6.28.2004

Today is: Stuck In A Damn Rut Day (Unofficially)

Okay, the title says it all. I am severely sick of my life, or lack thereof, at this point. I want my damn last paycheck from the job I lost and they have yet to mail it to me. Okay, so I didn't actually "lose" my job. I know where it is, they just don't want to work there anymore. It IS, in fact, my mind that I've lost. Okay, it's been missing for a while now... So what?

The only joy I get out of life anymore is the fact that I am not alone in my tormenting hell I call LIFE. I have an ally in the war to prove that we the "crazy" ones are, in fact, the only truly sane and the all-powerful "normal" people are actually the true lunatics.

"Who?", you ask. The Almighty JC... No, not Jesus Christ, you twits! JC who has a wonderfully insightful blog delving into the fragile human psyche at http://dookiejc.blogspot.com/

God, or Whomever, bless you, Girl! Keep up the good fight!

Deep Thought for the day: Cause I'm a hunka-hunka burning love... down on the edge of Lonely Street at Heartbreak Hotel... so... Don't be cruel to a heart that's true. Thank you. Thank you very much.

6.25.2004

Today is: Crappy with a slight chance of Shitstorms.

My Life as a Poem

I have no Job.
I think I smell.
I feel like a slob.
My life's gone to Hell.

I need to get out.
I need to have fun.
Find a reason for living
Before my life is done.

My family drives me crazy...
Okay, it's more like a walk.
The voices in my head
Are the only I feel I can talk
To anymore.

I sleep more than I used to
Just so I can dream.
Because my waking life's reality
Makes me want to scream.

I'm at the end of my rope
But it seems like a good place.
Thoughts of THE END
Now bring a smile to my face.

Now you know how I feel
I'll bring an end to this verse.
It's got to get better, because
I couldn't feel much worse.

This piece of crappy poetry brought to you by: James Knowlton

Deep Thought for the day: Look at all the LONELY people. Where do they all belong? Look at all the LONELY people. Where do they all come from?

6.22.2004


Thank you, God for creating Morgan Webb and thank you, Maxim magazine for the incredible pictures of Morgan Webb. If you don't have a subscription to Maxim, this would definitely be the month to get one. Definitely go check out maximonline.com for more details. One Word: DAMN!

6.19.2004

Today is: Ehhh... who cares??

You know what? I think I'll just write whatever the hell comes to mind. Why? Because no one reads my drivel anyway! I could sit here and bitch but nobody would ever notice anyway, because it's hard to notice things that are completely invisible.

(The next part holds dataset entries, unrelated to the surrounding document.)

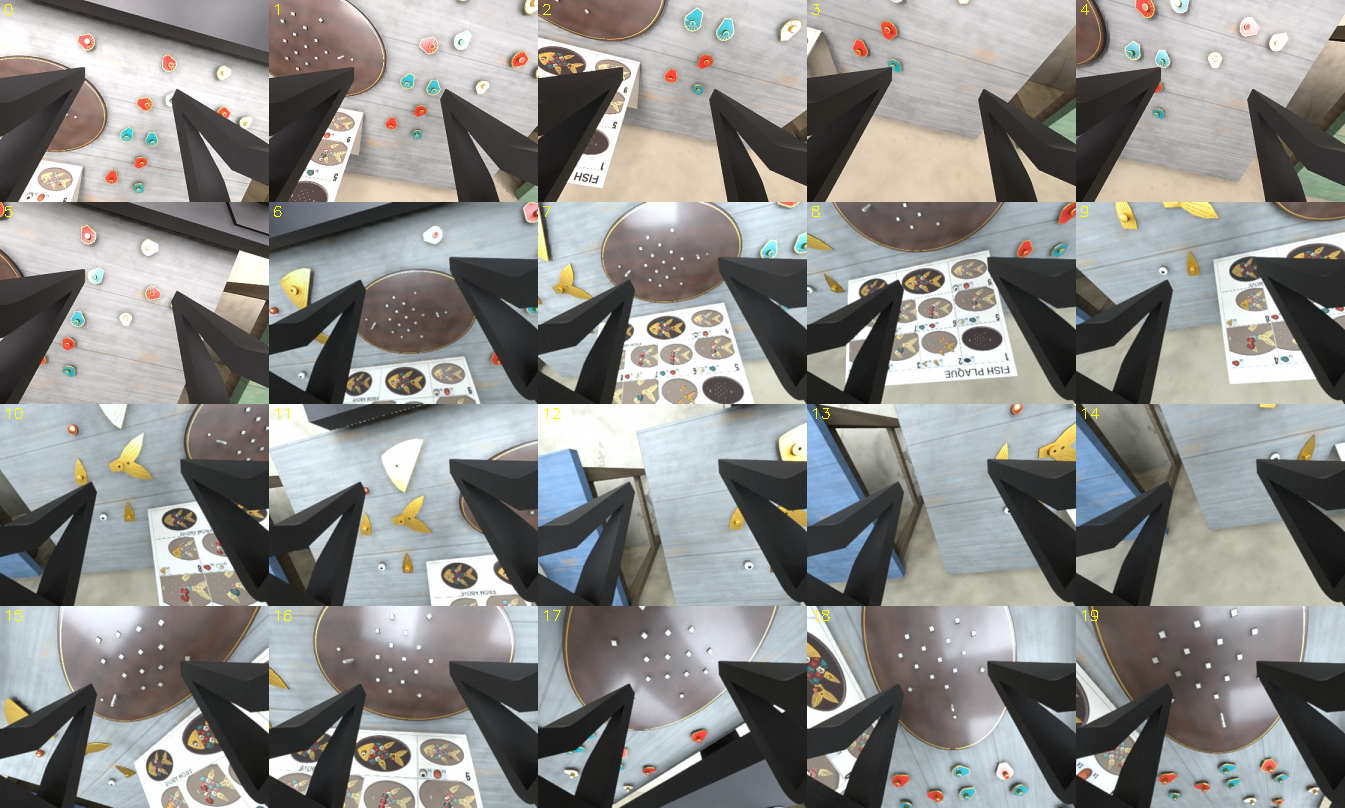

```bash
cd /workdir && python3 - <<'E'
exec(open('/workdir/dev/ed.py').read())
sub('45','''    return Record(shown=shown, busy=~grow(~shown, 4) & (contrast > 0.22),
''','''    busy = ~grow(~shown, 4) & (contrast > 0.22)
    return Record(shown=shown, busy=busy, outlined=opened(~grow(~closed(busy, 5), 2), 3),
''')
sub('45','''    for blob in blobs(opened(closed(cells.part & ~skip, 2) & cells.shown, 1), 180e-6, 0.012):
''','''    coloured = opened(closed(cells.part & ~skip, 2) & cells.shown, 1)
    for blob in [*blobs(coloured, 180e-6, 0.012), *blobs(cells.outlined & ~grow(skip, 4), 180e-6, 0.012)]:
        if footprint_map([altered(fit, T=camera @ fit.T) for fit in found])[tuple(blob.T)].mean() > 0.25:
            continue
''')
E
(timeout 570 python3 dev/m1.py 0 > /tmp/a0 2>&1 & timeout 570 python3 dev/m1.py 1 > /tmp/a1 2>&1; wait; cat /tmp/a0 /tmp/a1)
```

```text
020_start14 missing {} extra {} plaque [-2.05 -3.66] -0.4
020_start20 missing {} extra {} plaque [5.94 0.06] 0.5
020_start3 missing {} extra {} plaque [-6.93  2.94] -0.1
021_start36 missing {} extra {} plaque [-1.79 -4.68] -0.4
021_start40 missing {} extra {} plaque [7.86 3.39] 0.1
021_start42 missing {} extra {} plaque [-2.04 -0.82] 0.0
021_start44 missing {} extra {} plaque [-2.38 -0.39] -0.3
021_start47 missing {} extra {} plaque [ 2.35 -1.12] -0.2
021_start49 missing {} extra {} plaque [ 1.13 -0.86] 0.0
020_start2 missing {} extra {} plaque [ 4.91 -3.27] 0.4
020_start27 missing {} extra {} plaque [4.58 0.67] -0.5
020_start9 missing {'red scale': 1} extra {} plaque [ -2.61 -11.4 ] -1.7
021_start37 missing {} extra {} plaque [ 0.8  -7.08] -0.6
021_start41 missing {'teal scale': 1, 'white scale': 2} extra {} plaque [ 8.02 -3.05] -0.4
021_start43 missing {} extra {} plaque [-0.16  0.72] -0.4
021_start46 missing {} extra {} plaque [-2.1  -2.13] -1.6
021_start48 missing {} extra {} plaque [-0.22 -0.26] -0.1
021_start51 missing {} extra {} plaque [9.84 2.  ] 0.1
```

Trust me. The only time anyone notices me is when I screw up or they need me to do them a favor. Can you tell that I'm miserable, yet?

No one of the opposite sex even notices me outside of wanting "to be friends". The universal nice way of saying "You're unattractive and/or pathetic and there is no way in Hell I would ever date you unless I really became desperate, but I will do you the favor of calling you whenever I need a favor, and in turn you get to temporarily feel needed."

I lost my job yesterday because my inborn "Screw-Up" gene kicked in and caused to make too many mistakes, costing the place I worked for too much money. Yippee! Yea, Me! If I was someone else and saw me on the street, I would probably kick my own ass just for good measure.

I don't know what to do anymore! I am seriously considering Baker Acting myself and getting permanently committed to the local Looney Bin, Sanitarium, Mental hospital.... whatever the hell they call it nowadays, just to get some well-needed Peace, Quiet, Rest and Therapy. The only problem is someone has to give a damn enough to be willing to listen to my problems without wanting to choke my dumb ass out. I don't see that happening anytime soon.

I don't sleep, eat, or socialize properly anymore. Oh, who the hell cares?! I think I'm going to stop writing for tonight and deluding myself into believing that anybody actually reads my pathetic complaints and/or really cares, when I know that's not true.

Good night, Voices In My Head. Get some rest. Tomorrow's gonna be a busy day.

Deep Thought for the Day: Who lives in a pineapple under the sea? Spongebob Squarepants!